Pembubaran parlemen ini kian memperkeruh gonjang-ganjing politik di Pakistan setelah Khan, mantan bintang kriket yang menjadi politikus, kehilangan dukungan dari militer dan koalisi partai oposisi.
Sejak kemerdekaan 75 tahun lalu Pakistan kerap diguncang peristiwa kudeta militer dan panggung politik yang gaduh. Namun meski demikian, peristiwa pembubaran parlemen kemarin tetap mengejutkan.
"Peristiwa itu (pembubaran parlemen) tidak pernah dalam sejarah Pakistan," kata Ashtar Ausaf Ali, mantan jaksa agung Pakistan, seperti dilansir laman the New York Times, Minggu (3/4).
Sehari setelah pemungutan suara di parlemen yang sudah hampir pasti melengserkannya, PM Imran Khan mengatakan dia tidak mau menerima hasil pemungutan suara itu dan menyebutnya sebagai bagian dari konspirasi Amerika yang ingin menjatuhkannya.
Anggota parlemen kemudian mengajukan petisi kepada Mahkamah Agung untuk meloloskan kemauan mereka. Namun para pendukung Khan mengatakan MA tidak berhak ikut campur dalam urusan lembaga parlemen dan kembali menyebut semua ini adalah konspirasi AS untuk menggulingkan Khan.
Di masa kepemimpinan Khan, Pakistan menjauh dari Amerika Serikat dan lebih mendekat dan menjalin kerja sama dengan China dan Rusia.
Pekan lalu sejumlah partai dalam koalisinya mengabaikan Khan sehingga kubu oposisi punya suara mayoritas untuk melengserkannya dari jabatan.

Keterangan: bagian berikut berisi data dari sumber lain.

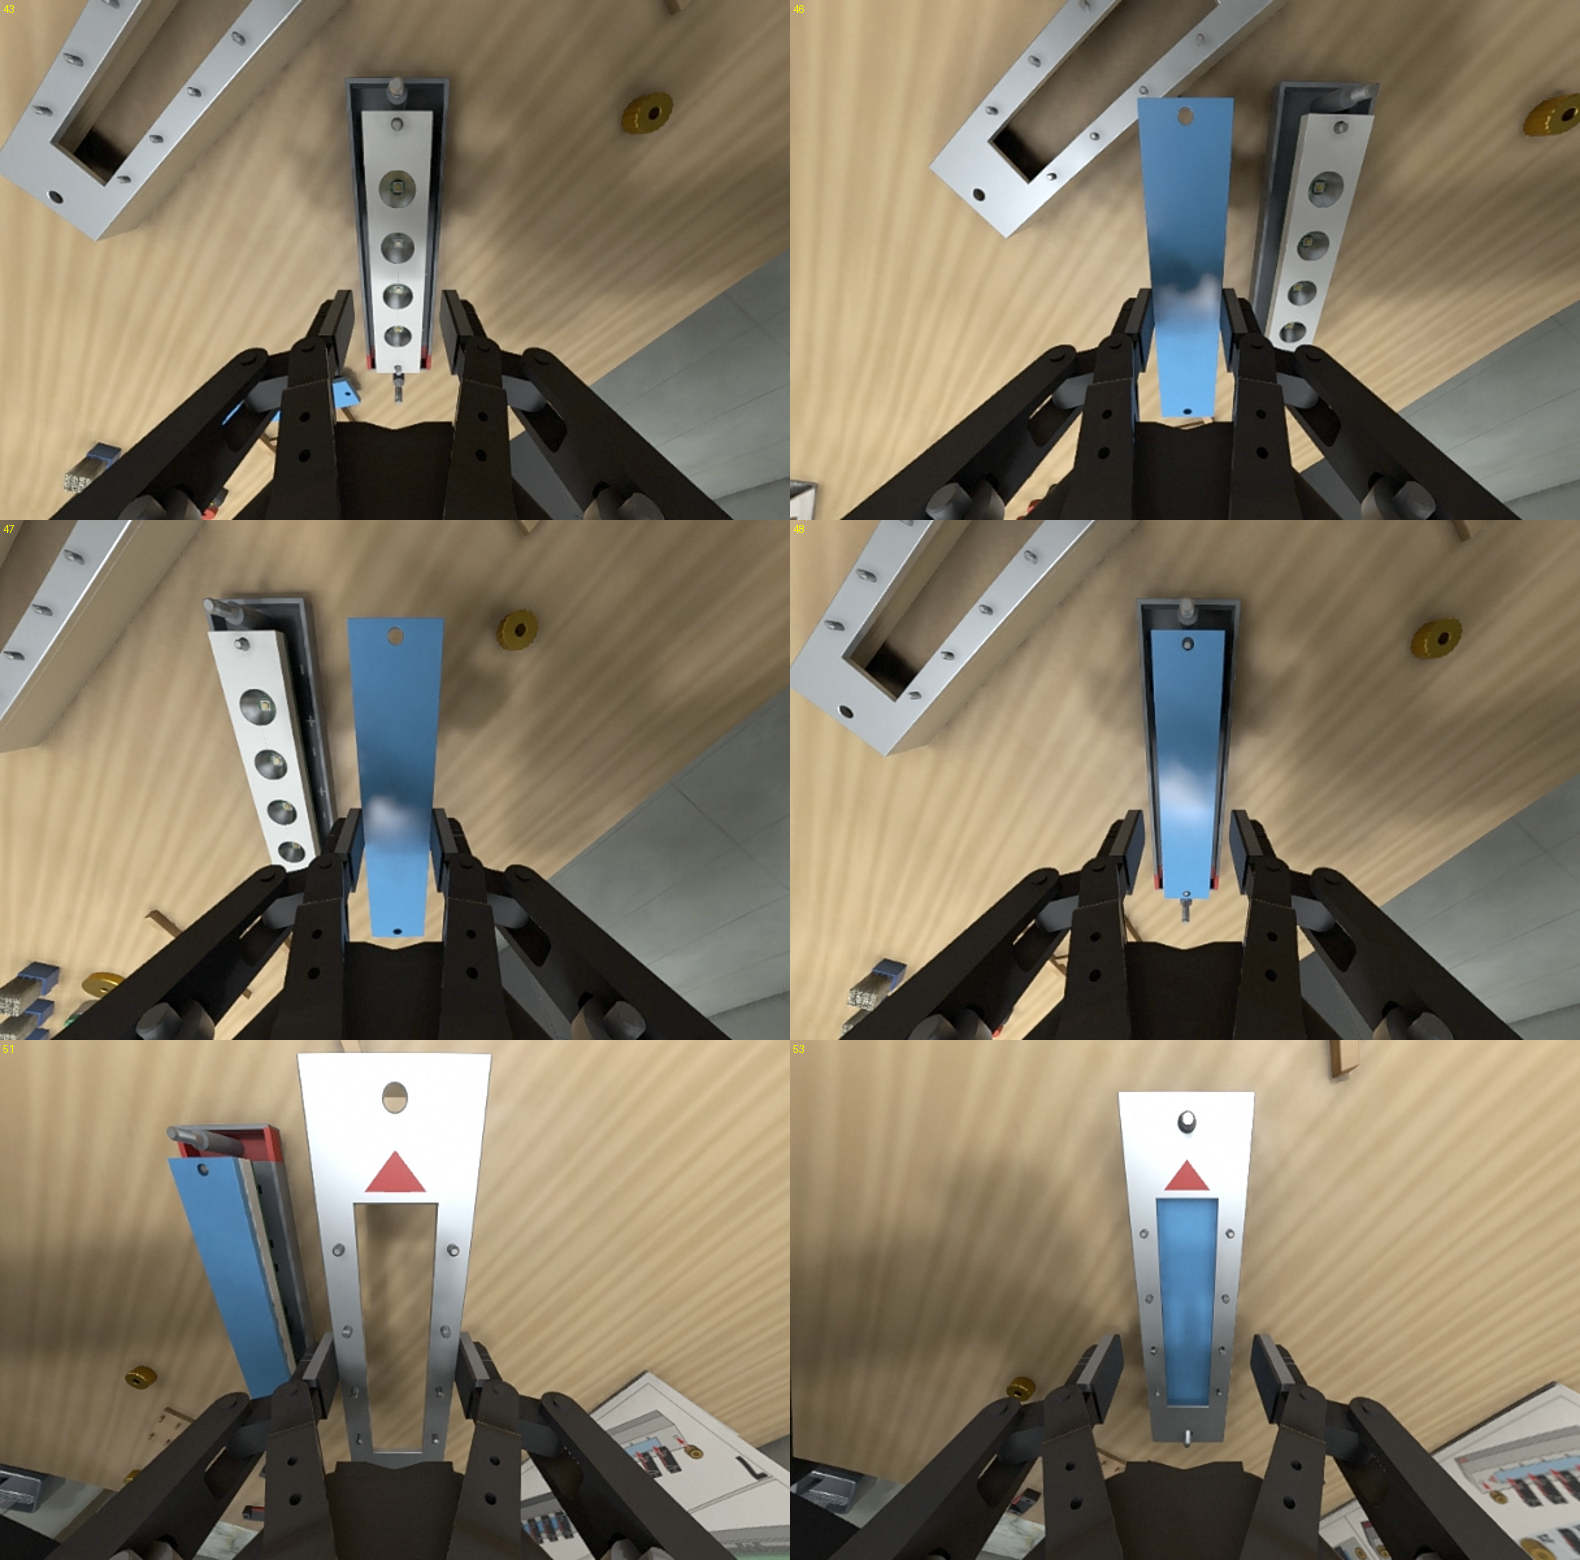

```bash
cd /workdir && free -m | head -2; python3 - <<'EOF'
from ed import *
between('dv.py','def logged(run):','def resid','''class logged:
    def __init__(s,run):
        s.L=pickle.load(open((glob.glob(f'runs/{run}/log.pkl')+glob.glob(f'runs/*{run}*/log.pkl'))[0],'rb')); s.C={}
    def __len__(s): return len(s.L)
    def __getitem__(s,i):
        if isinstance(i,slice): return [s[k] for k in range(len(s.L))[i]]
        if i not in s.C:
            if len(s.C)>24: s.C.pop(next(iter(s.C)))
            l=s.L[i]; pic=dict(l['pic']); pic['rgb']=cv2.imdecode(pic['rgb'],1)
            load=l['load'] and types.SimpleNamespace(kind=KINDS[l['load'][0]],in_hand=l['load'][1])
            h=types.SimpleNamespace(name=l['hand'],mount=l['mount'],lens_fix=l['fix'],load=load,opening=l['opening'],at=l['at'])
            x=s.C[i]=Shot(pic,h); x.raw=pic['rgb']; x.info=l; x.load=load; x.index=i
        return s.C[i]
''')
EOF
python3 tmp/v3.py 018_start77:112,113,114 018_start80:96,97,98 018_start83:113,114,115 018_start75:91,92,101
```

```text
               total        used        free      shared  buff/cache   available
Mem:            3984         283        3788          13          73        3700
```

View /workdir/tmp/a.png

Namun wakil parlemen Qasim Khan Suri, orang dekat Khan menolak pemungutan suara dari parlemen. Dia mengatakan Khan masih sebagai perdana menteri dan punya kekuasaan untuk membubarkan Majelis.
Advertisement
Dalam pidato di televisi kemarin, Khan membenarkan dia sudah memerintahkan lembaga parlemen dibubarkan dan kembali mempertegas klaimnya bahwa pihak oposisi bersekongkol dengan Amerika dalam konspirasi yang bertujuan menggulingkannya. Meski begitu Khan tidak membeberkan bukti atas klaimnya dan pejabat Amerika sudah membantah tudingan itu.
Khan menyerukan segera digelar pemilu baru untuk mengatasi krisis politik ini. Anggota partai Khan mengatakan pemilu harus dilaksanakan dalam waktu 90 hari.
"Bersiaplah untuk pemilu. Tidak boleh ada kekuatan korup yang memutuskan bagaimana masa depan negara ini," kata Khan.
Keputusan Khan ini mengagetkan pihak oposisi. Pemimpin oposisi Shehbaz Sharif segera menggelar rapat darurat dengan para pemimpin partai untuk menentukan langkah mereka selanjutnya.
"Ini hari yang menyedihkan dalam sejarah Pakistan. Demokrasi yang baru lahir ini sudah dihantam dan dirusak dengan cara yang amat brutal," kata Sharif yang digadang-gadang akan menjadi perdana menteri selanjutnya jika Khan dilengserkan.
Para anggota parlemen dari partai oposisi menolak meninggalkan gedung Majelis Nasional untuk memberi tekanan kepada Mahkamah Agung agar bertindak.
Jelang sidang Mahkamah Agung, Hakim Agung Umar Ata Bandial menyerukan seluruh partai politik menaati undang-undang dan aturan sampai keputusan diumumkan. Kini ada kekhawatiran kubu Khan akan melancarkan unjuk rasa atau kekerasan seperti yang pernah mereka lakukan.
Demi mengantisipasi kemungkinan terburuk, tentara dan polisi dikerahkan sejak Jumat lalu di Islamabad untuk mengamankan gedung pemerintah, termasuk parlemen.
Sebagian besar pengamat konstitusi mengatakan Mahkamah Agung tampaknya akan mengambil keputusan yang bertentangan dengan kubu Khan.